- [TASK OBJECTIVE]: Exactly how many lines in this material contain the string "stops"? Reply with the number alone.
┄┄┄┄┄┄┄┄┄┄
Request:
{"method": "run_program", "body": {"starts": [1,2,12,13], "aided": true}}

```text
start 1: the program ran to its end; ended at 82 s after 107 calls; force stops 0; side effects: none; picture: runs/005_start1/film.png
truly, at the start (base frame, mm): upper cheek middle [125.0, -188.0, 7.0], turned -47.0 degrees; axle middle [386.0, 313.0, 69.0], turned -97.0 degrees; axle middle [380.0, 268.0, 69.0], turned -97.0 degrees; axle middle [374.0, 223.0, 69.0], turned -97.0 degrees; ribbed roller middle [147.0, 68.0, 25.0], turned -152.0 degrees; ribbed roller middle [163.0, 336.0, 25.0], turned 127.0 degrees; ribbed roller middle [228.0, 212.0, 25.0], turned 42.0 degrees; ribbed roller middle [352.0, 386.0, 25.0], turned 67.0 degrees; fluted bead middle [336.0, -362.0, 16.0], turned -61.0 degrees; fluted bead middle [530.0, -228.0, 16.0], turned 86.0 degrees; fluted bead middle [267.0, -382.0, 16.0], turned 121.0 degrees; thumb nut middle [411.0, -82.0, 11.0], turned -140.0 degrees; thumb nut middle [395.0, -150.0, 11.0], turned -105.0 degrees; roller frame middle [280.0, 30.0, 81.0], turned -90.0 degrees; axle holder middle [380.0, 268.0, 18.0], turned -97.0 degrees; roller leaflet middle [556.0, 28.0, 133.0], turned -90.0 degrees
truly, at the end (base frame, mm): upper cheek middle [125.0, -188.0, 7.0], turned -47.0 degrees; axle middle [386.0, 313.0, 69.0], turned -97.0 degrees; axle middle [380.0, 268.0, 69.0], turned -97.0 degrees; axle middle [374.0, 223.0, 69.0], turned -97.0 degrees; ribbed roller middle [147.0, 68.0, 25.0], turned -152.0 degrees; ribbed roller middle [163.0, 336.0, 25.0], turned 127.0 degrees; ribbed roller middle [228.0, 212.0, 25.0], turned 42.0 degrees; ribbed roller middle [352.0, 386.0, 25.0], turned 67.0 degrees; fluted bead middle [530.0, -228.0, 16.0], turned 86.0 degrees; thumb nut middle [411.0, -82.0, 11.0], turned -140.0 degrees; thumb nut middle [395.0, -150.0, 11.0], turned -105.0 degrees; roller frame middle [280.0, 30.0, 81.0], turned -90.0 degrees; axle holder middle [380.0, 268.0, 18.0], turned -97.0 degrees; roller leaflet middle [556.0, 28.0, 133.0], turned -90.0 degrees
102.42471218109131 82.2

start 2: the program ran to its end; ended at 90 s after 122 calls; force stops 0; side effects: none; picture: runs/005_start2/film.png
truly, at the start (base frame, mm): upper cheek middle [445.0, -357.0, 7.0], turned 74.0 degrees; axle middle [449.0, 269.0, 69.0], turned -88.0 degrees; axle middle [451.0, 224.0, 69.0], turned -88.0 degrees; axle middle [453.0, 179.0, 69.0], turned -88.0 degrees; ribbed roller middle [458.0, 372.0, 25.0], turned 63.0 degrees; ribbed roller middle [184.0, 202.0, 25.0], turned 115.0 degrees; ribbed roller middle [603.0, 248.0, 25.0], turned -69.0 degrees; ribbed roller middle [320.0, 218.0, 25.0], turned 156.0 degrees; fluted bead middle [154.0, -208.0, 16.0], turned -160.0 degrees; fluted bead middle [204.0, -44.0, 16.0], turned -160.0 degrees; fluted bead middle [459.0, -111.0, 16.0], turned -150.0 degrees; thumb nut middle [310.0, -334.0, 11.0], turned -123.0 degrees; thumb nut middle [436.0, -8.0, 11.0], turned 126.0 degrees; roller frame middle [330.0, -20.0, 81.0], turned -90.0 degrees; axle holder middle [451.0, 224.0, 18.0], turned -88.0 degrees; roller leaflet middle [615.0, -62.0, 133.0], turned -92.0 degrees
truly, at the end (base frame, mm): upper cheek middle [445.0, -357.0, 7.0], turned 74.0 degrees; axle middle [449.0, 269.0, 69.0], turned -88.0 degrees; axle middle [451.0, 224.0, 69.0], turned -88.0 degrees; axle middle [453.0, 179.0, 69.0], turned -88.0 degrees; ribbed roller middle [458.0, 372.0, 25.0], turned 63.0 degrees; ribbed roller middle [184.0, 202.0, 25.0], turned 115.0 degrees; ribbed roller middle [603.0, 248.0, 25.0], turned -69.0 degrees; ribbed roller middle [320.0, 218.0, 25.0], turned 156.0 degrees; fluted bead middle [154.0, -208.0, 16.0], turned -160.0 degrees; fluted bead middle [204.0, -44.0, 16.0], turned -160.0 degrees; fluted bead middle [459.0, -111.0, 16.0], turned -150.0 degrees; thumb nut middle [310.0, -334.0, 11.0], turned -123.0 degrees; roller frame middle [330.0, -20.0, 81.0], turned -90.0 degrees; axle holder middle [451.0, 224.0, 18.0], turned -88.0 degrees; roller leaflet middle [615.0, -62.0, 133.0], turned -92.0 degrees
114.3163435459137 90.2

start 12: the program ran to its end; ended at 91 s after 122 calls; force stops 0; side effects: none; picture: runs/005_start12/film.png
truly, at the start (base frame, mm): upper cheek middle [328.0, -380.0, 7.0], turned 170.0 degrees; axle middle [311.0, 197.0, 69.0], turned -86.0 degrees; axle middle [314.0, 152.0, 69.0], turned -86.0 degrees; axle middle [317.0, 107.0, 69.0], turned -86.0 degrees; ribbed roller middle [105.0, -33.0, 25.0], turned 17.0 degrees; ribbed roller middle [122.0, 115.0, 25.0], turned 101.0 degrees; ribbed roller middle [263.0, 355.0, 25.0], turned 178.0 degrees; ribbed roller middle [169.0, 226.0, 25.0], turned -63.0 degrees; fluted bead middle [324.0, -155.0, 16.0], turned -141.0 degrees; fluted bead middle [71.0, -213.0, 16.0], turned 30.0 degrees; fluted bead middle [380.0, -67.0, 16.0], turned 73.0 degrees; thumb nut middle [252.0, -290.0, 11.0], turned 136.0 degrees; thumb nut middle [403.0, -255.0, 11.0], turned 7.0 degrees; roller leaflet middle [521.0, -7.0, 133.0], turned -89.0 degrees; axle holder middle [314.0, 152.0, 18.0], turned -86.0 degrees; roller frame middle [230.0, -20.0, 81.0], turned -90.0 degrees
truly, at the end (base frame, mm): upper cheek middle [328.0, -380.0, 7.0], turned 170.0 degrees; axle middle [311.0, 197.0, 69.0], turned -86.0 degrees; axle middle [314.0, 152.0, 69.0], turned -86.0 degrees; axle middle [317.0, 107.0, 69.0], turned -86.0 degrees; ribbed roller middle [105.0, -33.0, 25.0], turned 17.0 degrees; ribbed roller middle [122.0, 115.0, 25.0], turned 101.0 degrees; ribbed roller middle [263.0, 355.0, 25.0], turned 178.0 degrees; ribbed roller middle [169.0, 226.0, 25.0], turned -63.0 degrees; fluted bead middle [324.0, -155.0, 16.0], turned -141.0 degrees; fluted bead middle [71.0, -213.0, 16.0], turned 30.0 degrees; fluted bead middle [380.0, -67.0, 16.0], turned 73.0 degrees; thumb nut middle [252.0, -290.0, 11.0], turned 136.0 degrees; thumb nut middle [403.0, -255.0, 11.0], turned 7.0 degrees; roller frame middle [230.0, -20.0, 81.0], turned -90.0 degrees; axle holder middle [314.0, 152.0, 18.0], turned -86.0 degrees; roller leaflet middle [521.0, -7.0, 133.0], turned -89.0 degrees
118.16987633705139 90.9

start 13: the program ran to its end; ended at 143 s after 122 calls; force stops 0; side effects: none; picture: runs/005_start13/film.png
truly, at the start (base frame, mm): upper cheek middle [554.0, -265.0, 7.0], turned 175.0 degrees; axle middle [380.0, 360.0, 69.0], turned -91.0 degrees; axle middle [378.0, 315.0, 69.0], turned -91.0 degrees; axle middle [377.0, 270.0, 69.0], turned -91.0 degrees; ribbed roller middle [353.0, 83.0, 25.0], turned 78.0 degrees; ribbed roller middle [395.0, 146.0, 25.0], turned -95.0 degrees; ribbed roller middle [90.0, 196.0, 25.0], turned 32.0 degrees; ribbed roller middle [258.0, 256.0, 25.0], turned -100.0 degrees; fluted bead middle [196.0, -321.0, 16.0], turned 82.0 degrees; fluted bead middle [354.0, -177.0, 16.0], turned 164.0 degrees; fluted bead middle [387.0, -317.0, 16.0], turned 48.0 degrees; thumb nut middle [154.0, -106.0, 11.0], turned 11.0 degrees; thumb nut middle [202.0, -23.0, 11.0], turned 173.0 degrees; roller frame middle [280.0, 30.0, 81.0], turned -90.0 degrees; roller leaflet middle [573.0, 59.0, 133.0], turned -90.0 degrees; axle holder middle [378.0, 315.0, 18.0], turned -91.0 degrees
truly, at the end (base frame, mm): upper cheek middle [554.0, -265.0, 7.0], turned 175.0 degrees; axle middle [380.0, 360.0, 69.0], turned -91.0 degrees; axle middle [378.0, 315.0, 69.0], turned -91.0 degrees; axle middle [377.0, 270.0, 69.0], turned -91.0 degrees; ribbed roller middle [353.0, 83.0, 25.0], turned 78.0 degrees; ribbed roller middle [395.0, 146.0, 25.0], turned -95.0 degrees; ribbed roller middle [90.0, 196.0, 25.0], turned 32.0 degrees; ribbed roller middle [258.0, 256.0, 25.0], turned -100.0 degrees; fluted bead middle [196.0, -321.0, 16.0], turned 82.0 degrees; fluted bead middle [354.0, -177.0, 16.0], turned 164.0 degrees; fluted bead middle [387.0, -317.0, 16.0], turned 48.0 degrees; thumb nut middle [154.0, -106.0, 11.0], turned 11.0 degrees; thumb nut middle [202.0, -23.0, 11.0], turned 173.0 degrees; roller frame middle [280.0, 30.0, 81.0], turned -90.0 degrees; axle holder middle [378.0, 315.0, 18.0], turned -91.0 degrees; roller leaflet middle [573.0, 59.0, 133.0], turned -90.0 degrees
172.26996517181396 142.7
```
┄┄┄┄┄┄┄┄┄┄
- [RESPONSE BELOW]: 4